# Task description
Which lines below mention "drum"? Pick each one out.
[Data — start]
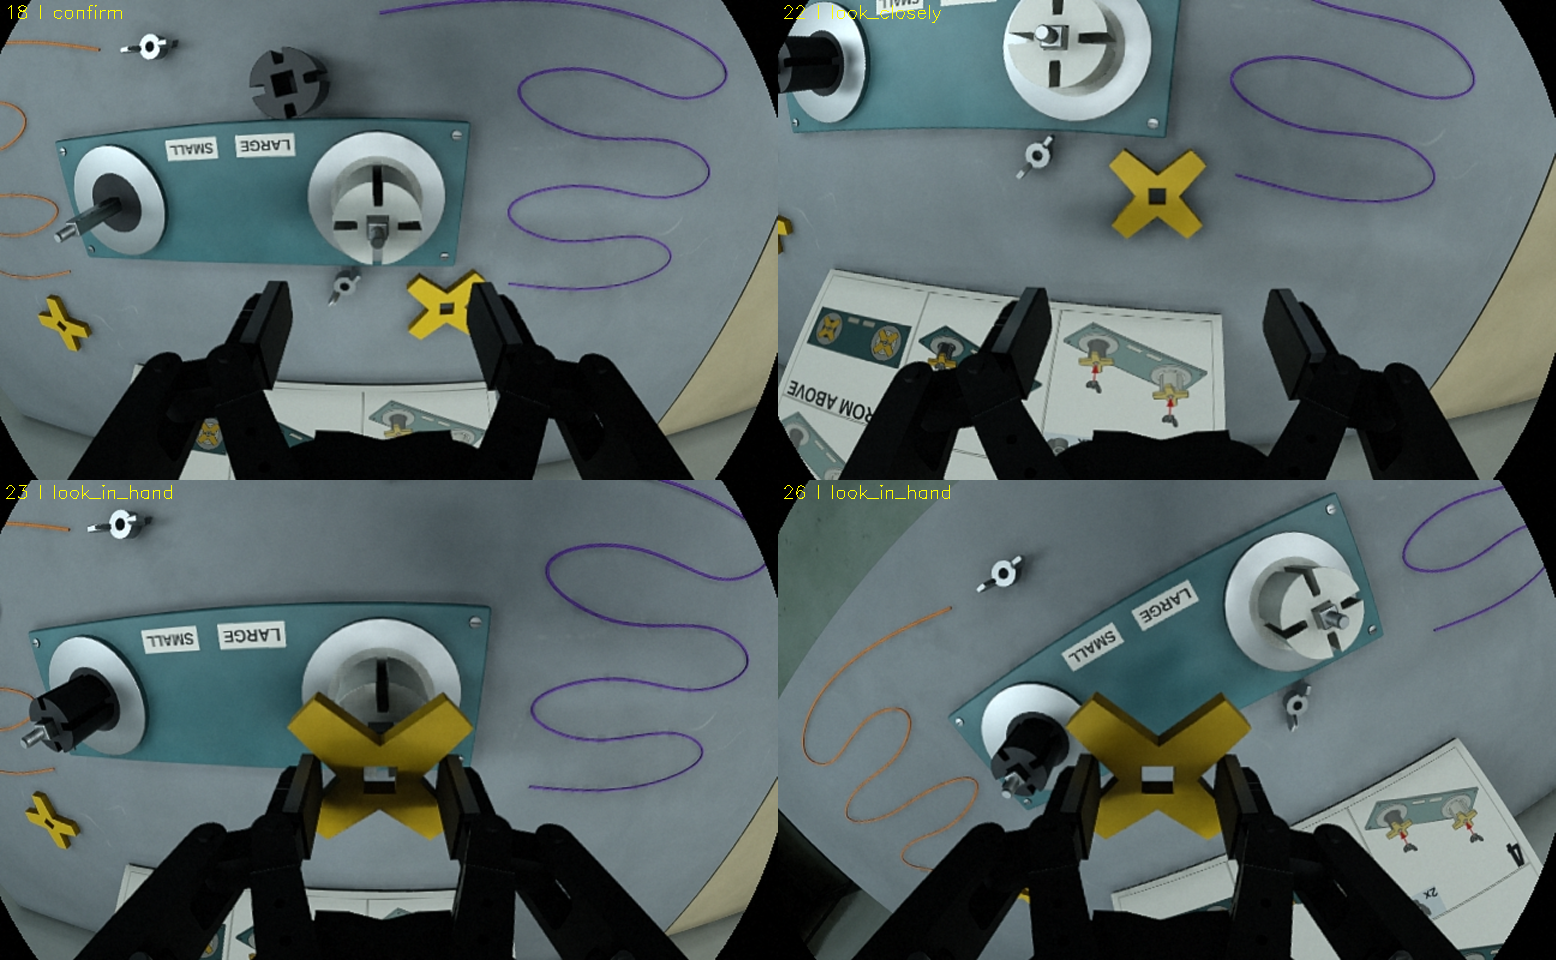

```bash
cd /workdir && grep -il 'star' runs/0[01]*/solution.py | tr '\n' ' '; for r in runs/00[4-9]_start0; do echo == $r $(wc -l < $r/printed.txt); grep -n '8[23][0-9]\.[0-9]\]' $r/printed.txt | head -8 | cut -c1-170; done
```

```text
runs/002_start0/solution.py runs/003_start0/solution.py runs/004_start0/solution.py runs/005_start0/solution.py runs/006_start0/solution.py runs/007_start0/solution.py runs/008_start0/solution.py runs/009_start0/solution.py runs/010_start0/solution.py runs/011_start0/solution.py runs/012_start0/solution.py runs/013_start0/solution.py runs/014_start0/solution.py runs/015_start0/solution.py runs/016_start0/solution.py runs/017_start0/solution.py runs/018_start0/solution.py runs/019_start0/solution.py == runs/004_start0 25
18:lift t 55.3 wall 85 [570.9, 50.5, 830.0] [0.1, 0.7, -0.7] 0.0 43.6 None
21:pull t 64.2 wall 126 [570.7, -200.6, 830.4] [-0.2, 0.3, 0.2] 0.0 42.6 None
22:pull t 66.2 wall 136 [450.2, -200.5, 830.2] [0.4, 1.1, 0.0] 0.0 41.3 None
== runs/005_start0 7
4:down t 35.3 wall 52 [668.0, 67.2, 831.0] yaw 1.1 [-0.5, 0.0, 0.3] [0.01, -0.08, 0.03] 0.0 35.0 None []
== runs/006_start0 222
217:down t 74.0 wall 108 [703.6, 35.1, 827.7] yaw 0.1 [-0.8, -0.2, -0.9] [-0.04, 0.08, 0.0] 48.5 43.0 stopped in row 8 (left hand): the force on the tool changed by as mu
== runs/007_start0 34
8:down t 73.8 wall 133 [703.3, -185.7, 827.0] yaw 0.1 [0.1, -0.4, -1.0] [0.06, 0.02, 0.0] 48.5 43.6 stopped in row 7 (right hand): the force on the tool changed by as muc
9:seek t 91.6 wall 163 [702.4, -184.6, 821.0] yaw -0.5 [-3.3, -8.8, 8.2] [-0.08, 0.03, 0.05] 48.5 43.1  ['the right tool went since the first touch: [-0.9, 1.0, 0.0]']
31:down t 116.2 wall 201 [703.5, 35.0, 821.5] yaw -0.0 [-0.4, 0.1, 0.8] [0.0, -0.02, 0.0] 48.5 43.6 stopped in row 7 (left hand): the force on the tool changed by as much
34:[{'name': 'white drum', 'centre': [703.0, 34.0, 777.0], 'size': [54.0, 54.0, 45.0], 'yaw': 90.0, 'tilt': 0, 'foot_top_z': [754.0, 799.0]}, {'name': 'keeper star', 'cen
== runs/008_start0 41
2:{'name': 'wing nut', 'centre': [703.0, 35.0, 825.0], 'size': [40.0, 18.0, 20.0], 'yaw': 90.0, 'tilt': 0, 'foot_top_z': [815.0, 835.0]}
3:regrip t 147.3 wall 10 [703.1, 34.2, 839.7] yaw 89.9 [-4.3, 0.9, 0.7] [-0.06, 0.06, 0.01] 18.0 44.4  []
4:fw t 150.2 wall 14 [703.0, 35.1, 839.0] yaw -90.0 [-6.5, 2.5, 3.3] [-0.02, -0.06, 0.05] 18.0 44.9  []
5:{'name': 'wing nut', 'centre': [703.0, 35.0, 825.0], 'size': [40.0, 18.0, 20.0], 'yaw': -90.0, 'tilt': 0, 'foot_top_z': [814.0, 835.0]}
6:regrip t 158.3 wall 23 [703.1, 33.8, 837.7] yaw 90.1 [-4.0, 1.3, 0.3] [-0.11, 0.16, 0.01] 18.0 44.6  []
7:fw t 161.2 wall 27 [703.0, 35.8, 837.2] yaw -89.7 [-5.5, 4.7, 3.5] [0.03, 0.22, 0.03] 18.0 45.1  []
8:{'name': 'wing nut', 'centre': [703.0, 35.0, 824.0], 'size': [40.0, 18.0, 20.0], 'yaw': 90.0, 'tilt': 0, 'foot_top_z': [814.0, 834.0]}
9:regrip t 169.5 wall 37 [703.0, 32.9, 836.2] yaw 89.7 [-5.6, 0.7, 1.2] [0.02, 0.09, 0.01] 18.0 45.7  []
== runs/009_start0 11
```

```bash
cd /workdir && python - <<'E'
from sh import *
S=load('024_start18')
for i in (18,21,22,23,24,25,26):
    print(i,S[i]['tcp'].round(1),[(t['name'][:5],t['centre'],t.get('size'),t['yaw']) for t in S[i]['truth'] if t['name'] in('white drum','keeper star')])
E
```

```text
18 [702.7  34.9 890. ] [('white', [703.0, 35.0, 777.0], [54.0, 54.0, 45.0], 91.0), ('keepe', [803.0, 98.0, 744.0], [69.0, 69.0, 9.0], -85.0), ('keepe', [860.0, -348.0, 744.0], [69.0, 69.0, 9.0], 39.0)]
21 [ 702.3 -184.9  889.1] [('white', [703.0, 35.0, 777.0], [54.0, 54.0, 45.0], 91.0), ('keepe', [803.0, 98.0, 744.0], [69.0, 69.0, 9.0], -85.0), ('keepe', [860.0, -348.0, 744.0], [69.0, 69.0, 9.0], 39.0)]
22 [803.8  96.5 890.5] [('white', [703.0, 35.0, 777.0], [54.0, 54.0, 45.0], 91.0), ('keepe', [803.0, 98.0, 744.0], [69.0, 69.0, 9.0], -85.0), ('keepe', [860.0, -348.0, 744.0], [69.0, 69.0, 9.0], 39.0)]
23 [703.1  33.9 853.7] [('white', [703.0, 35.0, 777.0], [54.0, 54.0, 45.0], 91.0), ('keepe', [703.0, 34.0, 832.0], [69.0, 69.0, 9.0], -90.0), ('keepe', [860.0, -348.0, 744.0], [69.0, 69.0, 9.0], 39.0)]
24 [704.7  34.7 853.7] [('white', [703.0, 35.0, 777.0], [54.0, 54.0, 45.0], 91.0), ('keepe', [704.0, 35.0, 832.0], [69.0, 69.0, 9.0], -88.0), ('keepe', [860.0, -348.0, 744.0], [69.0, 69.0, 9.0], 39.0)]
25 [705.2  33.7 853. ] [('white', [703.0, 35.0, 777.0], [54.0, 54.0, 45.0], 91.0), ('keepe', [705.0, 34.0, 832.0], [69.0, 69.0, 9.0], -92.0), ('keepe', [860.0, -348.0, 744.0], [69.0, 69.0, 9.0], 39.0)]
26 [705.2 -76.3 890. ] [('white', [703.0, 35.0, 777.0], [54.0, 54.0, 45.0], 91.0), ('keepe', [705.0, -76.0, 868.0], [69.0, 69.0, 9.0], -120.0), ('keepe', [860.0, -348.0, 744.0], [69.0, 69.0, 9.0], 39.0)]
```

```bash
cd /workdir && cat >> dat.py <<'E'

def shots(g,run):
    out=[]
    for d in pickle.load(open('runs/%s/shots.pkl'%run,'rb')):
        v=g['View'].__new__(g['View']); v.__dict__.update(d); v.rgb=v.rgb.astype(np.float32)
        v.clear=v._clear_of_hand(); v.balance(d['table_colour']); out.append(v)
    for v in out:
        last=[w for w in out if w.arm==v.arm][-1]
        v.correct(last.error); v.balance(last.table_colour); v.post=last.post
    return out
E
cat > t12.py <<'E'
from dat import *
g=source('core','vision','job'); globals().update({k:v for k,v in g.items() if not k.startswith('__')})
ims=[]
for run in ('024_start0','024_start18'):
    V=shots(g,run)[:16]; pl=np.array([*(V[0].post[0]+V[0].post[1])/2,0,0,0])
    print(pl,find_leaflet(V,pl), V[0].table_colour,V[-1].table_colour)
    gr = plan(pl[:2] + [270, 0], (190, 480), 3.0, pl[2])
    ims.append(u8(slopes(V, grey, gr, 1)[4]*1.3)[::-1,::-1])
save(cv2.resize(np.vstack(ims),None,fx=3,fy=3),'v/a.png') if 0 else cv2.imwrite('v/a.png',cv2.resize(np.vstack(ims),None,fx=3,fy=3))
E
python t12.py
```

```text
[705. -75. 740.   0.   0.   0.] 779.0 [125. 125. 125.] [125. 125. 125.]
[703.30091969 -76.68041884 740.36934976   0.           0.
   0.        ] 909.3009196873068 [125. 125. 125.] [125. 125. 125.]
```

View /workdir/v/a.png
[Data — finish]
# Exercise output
34:[{'name': 'white drum', 'centre': [703.0, 34.0, 777.0], 'size': [54.0, 54.0, 45.0], 'yaw': 90.0, 'tilt': 0, 'foot_top_z': [754.0, 799.0]}, {'name': 'keeper star', 'cen
    print(i,S[i]['tcp'].round(1),[(t['name'][:5],t['centre'],t.get('size'),t['yaw']) for t in S[i]['truth'] if t['name'] in('white drum','keeper star')])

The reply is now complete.